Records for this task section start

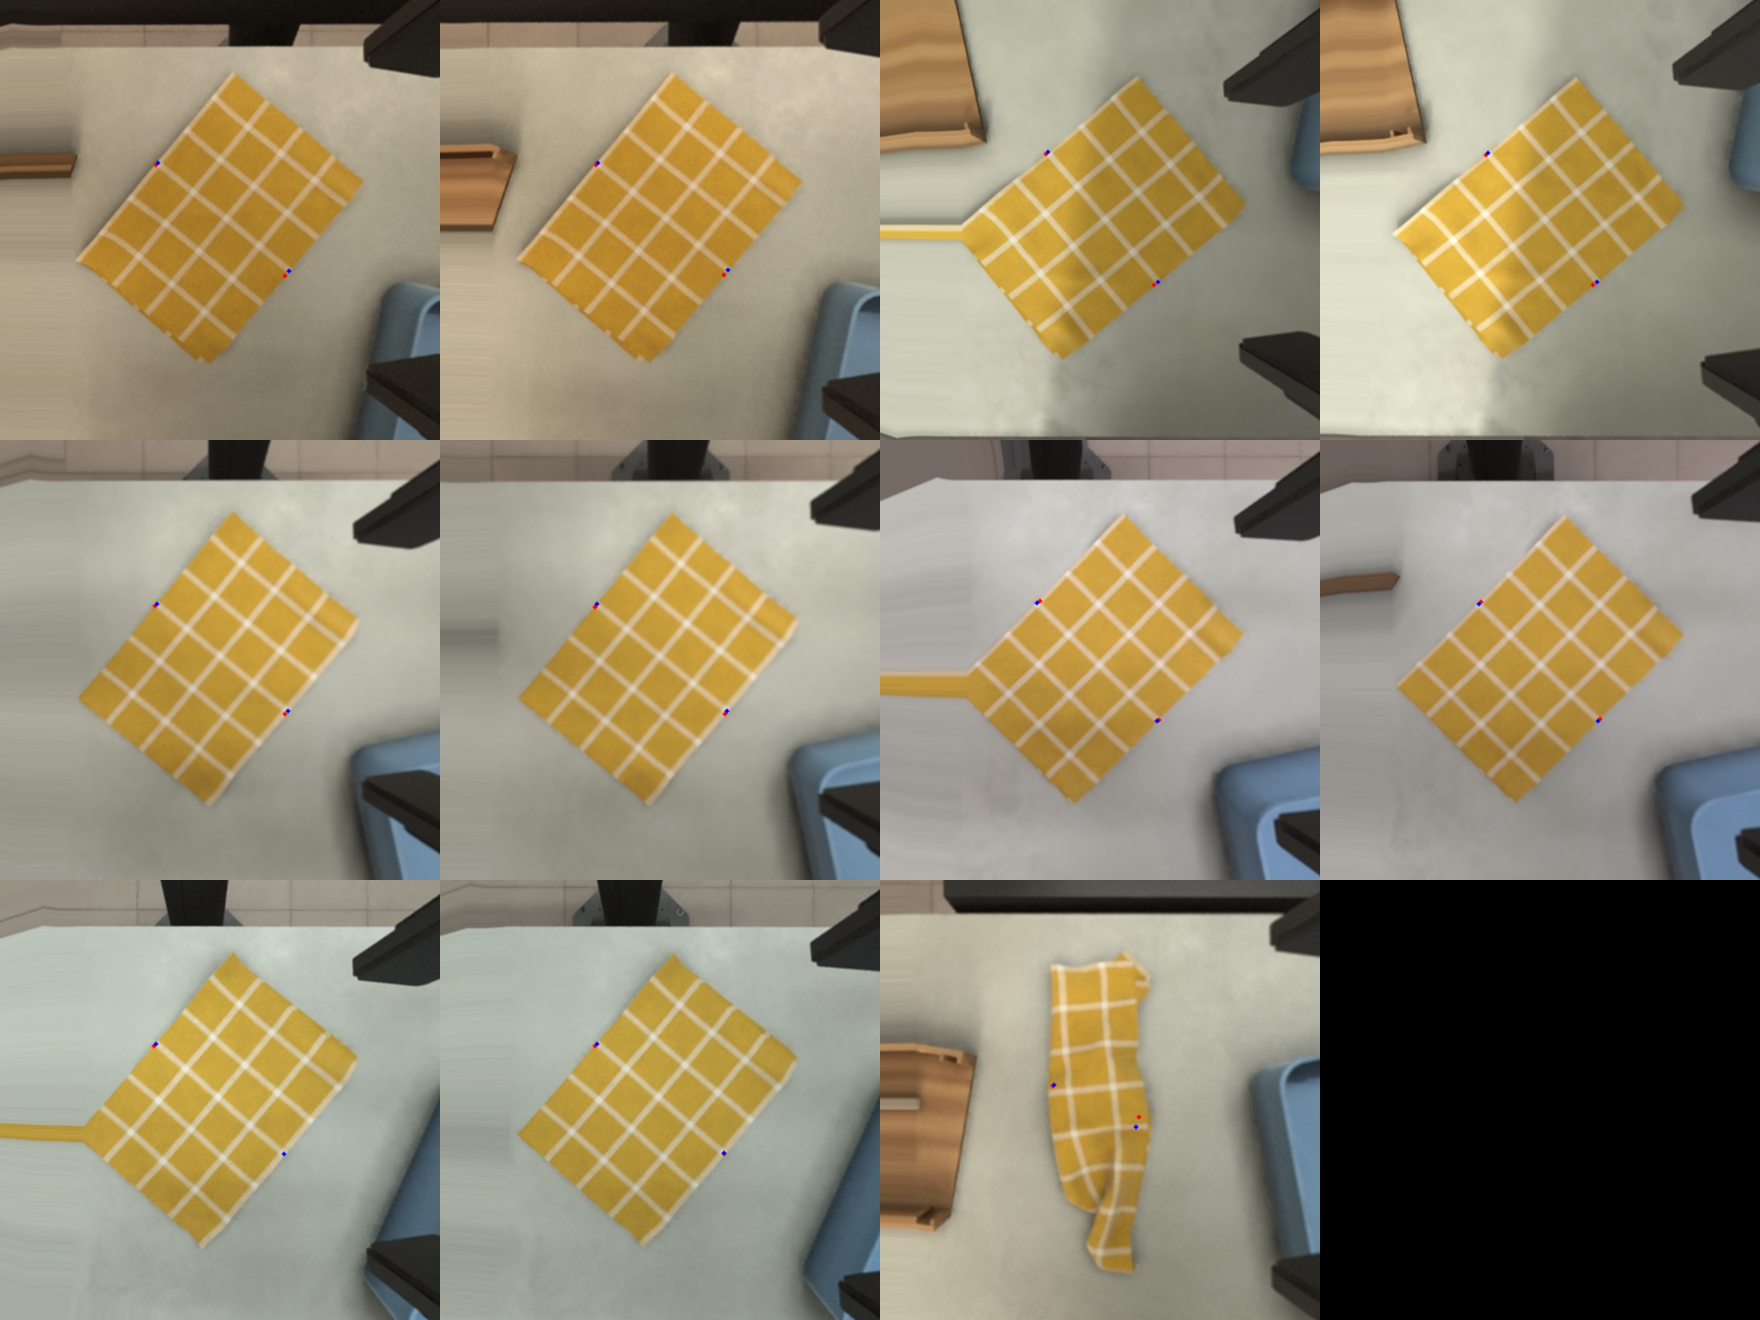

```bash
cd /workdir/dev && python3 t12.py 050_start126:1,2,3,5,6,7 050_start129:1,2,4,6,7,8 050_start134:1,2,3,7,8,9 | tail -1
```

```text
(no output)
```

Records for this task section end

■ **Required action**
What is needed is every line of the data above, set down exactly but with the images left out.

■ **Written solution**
```bash
cd /workdir/dev && python3 t12.py 050_start126:1,2,3,5,6,7 050_start129:1,2,4,6,7,8 050_start134:1,2,3,7,8,9 | tail -1
```

```text
(no output)
```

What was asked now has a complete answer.